We Shouldn’t Be Surprised at Planned Parenthood’s Callous Inhumanity

While Kirsten Powers’ outrage at Planned Parenthood is well justified, it’s not anything new to those familiar with the organization’s ugly, racist, eugenicist history. And despite attempts by the group to downplay it, the behavior on display on those videos is (as the president said recently in a different context, but much more accurately in this case) “in Planned Parenthood’s DNA.”

About a century ago, Margaret Sanger, the founder of the organization, created a journal called Birth Control Review. In it, she published numerous papers on the need for purifying the race through selective breeding and culling.
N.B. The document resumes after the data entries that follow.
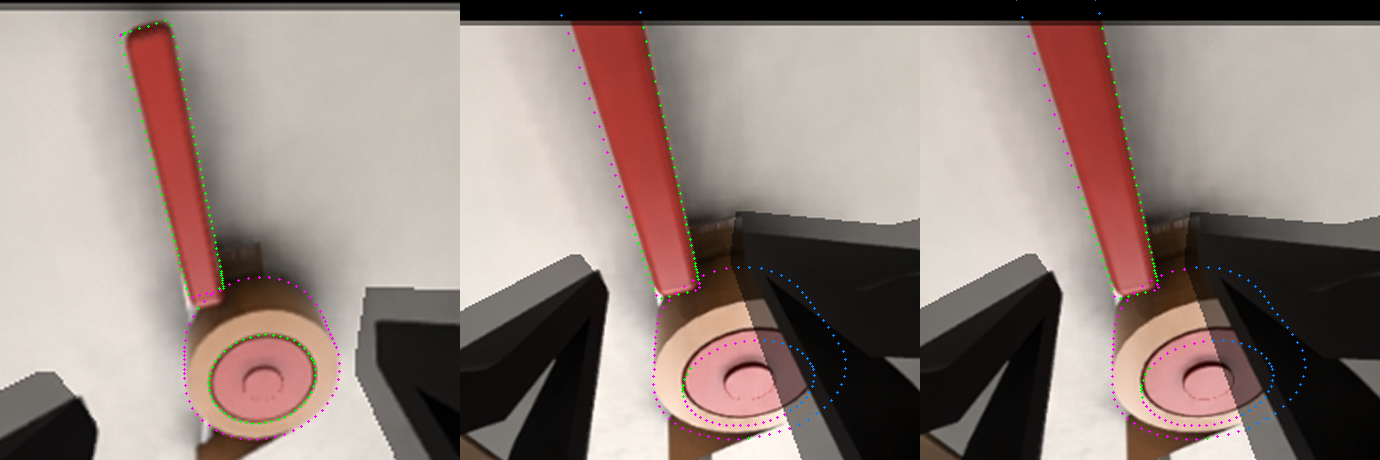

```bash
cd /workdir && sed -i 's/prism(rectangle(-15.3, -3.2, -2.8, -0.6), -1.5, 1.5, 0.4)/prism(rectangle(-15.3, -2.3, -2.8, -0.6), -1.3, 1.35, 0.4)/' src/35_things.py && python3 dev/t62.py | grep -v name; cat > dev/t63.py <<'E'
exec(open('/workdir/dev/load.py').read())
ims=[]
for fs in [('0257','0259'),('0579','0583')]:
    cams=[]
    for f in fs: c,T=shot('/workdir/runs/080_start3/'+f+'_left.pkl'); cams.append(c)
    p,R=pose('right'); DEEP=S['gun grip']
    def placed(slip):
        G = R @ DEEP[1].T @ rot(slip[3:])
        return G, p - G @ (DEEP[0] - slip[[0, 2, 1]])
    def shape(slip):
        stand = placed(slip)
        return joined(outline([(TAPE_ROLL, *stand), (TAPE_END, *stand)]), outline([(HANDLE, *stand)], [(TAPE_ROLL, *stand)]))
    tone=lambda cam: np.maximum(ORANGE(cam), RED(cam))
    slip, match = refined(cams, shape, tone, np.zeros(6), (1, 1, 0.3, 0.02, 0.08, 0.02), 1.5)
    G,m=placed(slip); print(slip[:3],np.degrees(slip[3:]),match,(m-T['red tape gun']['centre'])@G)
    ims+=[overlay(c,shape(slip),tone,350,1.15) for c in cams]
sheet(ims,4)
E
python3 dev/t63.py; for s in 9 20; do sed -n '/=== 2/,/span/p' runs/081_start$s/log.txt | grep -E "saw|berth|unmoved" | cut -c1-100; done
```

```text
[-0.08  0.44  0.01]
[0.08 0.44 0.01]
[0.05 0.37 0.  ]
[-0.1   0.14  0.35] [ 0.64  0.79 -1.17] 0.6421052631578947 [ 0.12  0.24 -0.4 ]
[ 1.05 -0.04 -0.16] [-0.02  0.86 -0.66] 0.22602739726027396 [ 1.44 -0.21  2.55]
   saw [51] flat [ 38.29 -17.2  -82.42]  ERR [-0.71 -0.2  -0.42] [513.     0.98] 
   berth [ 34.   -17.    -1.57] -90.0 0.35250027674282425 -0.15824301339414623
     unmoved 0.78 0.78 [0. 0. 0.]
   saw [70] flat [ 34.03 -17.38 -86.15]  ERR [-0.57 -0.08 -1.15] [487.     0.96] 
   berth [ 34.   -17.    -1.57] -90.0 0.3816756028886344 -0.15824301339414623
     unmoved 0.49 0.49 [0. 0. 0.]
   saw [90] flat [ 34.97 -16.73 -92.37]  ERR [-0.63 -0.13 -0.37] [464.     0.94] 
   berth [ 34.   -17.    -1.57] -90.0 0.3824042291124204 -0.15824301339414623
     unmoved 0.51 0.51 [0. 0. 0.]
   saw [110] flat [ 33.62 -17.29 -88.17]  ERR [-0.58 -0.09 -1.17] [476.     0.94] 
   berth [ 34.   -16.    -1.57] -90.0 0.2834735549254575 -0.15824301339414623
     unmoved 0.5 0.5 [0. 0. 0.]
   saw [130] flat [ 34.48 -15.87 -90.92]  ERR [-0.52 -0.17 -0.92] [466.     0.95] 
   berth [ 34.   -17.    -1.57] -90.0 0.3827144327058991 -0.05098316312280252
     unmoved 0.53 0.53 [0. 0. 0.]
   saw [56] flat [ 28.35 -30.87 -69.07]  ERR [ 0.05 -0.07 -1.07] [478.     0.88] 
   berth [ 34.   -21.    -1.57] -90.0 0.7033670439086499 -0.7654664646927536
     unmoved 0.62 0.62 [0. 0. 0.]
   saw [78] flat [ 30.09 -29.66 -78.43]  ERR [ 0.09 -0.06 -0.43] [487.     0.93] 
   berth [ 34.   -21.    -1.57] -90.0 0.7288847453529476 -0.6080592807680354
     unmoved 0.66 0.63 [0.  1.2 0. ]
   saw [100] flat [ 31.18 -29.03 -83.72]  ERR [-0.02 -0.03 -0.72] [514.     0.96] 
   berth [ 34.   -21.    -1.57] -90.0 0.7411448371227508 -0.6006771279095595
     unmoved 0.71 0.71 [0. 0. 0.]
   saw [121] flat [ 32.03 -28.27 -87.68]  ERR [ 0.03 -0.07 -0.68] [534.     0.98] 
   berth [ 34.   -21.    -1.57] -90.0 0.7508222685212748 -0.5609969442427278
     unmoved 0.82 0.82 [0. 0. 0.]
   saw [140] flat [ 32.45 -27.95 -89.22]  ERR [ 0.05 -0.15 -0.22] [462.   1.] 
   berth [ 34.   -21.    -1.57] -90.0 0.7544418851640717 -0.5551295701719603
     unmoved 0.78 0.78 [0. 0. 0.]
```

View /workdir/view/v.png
Some of the titles included “Some Moral Aspects of Eugenics” (June 1920), “The Eugenic Conscience” (February 1921), “The Purpose of Eugenics” (December 1924), “Birth Control and Positive Eugenics” (July 1925),  and “Birth Control: The True Eugenics” (August 1928). From her own childhood experience, Sanger believed that overpopulation was the source of most societal ills, writing that she “…associated poverty, toil, unemployment, drunkenness, cruelty, quarreling, fighting, debts, jails with large families.”

While many, then and now, might agree with that sentiment, she took it much further. In her seminal book Women and the New Race, she wrote that “the most merciful thing that the large family does to one of its infant members is to kill it.” When it came to a one-child policy, China had nothing on her. In 1932, she proposed three totalitarian rules:

Article 1. The purpose of the American Baby Code shall be to provide for a better distribution of babies…and to protect society against the propagation and increase of the unfit.

Article 4. No woman shall have the legal right to bear a child, and no man shall have the right to become a father, without a permit…

Article 6. No permit for parenthood shall be valid for more than one birth.

A couple years later, she proposed that society must “…give dysgenic groups in our population their choice of segregation or sterilization.”

While what she viewed as “bad genes” or “unfit” was clearly in the mind of the beholder, she displayed no apparent discomfort in the racist views of many of her colleagues. For example, S. Adolphus Knopf, a member of her American Birth Control League (a predecessor to Planned Parenthood), warned of the “black and yellow peril.” Another was Lothrop Stoddard, author of The Rising Tide of Color Against White Supremacy, who later lauded the Nazi eugenics program (aka The Holocaust) as “scientific” and “humanitarian.” And it is clear that she herself viewed blacks as a population that must be controlled. In 1922, she proposed enlisting them in the cause of their own eugenic solution, writing that:

We should hire three or four colored ministers, preferably with social-service backgrounds, and with engaging personalities. The most successful educational approach to the Negro is through a religious appeal. We don’t want the word to go out that we want to exterminate the Negro population, and the minister is the man who can straighten out that idea if it ever occurs to any of their more rebellious members.